L’opération était à l’initiative du Combat pour l'alternance politique (Cap 2015), un regroupement de cinq partis, du Parti national panafricain (PNP) et d’un groupe de six partis, qui ont décidé d'unir leurs forces contre le gouvernement du président Faure Gnassingbé, héritier d'une dynastie familiale, qui dirige le Togo depuis un demi-siècle.

"Nous sommes très satisfaits, car l'appel à la journée de recueillement et de prières est très largement suivi à Lomé et dans certaines villes du pays", a déclaré à l'AFP Eric Dupuy, responsable à la communication de Cap 2015, qui regroupe cinq partis d'opposition. "Le peuple togolais a en marre et il a bien compris notre message", a-t-il ajouté.

Ce front uni de l’opposition a aussi appelé à marcher à Lomé les 30 et 31 août, pour exiger des réformes politiques.

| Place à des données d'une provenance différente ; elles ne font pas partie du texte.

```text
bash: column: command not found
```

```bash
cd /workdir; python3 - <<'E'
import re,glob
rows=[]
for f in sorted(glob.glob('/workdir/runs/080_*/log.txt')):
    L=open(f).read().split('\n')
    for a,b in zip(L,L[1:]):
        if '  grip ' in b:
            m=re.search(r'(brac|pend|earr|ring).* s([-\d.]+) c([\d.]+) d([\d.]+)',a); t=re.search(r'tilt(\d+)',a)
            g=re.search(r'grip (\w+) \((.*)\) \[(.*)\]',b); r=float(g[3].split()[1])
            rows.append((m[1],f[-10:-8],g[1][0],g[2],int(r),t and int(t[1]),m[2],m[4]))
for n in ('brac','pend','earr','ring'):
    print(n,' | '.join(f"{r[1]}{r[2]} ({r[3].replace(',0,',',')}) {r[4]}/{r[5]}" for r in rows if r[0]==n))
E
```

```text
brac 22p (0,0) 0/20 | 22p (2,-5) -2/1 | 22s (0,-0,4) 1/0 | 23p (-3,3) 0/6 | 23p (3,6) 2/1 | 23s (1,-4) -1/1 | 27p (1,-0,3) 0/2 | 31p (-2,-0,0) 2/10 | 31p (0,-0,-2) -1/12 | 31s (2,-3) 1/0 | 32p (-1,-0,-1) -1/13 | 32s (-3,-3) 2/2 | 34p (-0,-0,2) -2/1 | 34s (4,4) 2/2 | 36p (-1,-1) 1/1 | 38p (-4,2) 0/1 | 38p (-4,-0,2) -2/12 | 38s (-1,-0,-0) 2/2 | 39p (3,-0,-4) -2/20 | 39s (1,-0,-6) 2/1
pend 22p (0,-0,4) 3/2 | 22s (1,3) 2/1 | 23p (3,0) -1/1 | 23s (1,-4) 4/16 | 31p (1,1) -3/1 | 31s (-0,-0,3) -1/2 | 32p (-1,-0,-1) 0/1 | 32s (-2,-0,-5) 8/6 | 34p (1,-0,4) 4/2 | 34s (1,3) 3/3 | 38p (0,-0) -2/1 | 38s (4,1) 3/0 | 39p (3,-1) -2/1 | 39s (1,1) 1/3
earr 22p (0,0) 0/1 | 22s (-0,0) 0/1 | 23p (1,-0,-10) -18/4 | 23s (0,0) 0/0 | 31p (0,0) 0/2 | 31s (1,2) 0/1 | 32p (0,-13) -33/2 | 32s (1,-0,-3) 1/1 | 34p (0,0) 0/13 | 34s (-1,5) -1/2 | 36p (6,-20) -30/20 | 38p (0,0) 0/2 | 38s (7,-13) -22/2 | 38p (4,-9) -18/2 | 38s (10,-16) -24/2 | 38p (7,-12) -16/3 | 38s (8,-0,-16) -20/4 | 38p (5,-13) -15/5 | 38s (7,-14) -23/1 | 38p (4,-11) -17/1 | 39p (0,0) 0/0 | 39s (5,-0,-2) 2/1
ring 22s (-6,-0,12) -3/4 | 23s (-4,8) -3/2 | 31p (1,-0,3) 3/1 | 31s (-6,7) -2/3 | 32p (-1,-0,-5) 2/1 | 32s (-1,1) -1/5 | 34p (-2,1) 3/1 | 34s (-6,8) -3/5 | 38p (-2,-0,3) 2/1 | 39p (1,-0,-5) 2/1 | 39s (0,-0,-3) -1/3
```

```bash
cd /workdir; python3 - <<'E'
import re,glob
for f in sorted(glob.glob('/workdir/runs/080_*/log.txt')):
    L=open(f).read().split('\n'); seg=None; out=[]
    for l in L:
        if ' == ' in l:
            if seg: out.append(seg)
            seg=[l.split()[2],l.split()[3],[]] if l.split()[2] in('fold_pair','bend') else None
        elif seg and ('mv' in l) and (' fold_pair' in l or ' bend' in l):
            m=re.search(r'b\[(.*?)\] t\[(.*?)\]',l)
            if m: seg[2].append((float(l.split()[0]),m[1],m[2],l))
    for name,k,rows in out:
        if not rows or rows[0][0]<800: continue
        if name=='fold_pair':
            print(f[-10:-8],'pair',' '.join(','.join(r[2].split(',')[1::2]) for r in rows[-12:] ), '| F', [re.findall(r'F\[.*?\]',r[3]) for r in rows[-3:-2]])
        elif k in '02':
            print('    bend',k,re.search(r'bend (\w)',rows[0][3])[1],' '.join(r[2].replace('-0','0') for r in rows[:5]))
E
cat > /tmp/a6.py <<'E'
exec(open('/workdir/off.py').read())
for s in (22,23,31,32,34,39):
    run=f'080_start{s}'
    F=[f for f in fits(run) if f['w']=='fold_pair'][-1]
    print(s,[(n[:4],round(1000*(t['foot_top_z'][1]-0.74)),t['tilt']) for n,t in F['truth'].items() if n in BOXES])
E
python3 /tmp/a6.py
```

Outre cette journée ville morte consacrée au "recueillement et [aux] prières" en hommage aux victimes, l’opposition exige également la libération des personnes arrêtées lors des manifestations, ainsi qu'une "enquête indépendante pour situer les responsabilités et traduire en justice les auteurs et les commanditaires des violences".

Au total, les manifestations ont fait deux morts (dont un par balle) à Sokodé, à 300 km au nord de Lomé, et ont mené à 66 arrestations. "En ce qui concerne le décès de deux manifestants, une enquête judiciaire a été mise en place pour en déterminer les causes exactes et les responsabilités", a indiqué le 23 août le ministre de la Justice, Pius Agbetomey.

Faure Gnassingbé a remporté la présidentielle de 2005 avec l'appui de l'armée, avant d'être réélu en 2010 et en 2015 lors de scrutins très contestés. Il a succédé à son père Gnassingbé Eyadéma qui avait dirigé le Togo d'une main de fer pendant trente-huit ans.

L'opposition togolaise réclame depuis dix ans que la Constitution – modifiée en 2002 – soit révisée, afin d'y réintroduire une limitation des mandats présidentiels à 10 ans. Les partis exigent aussi un mode de scrutin à deux tours, une recomposition de la Cour constitutionnelle et de la Commission électorale.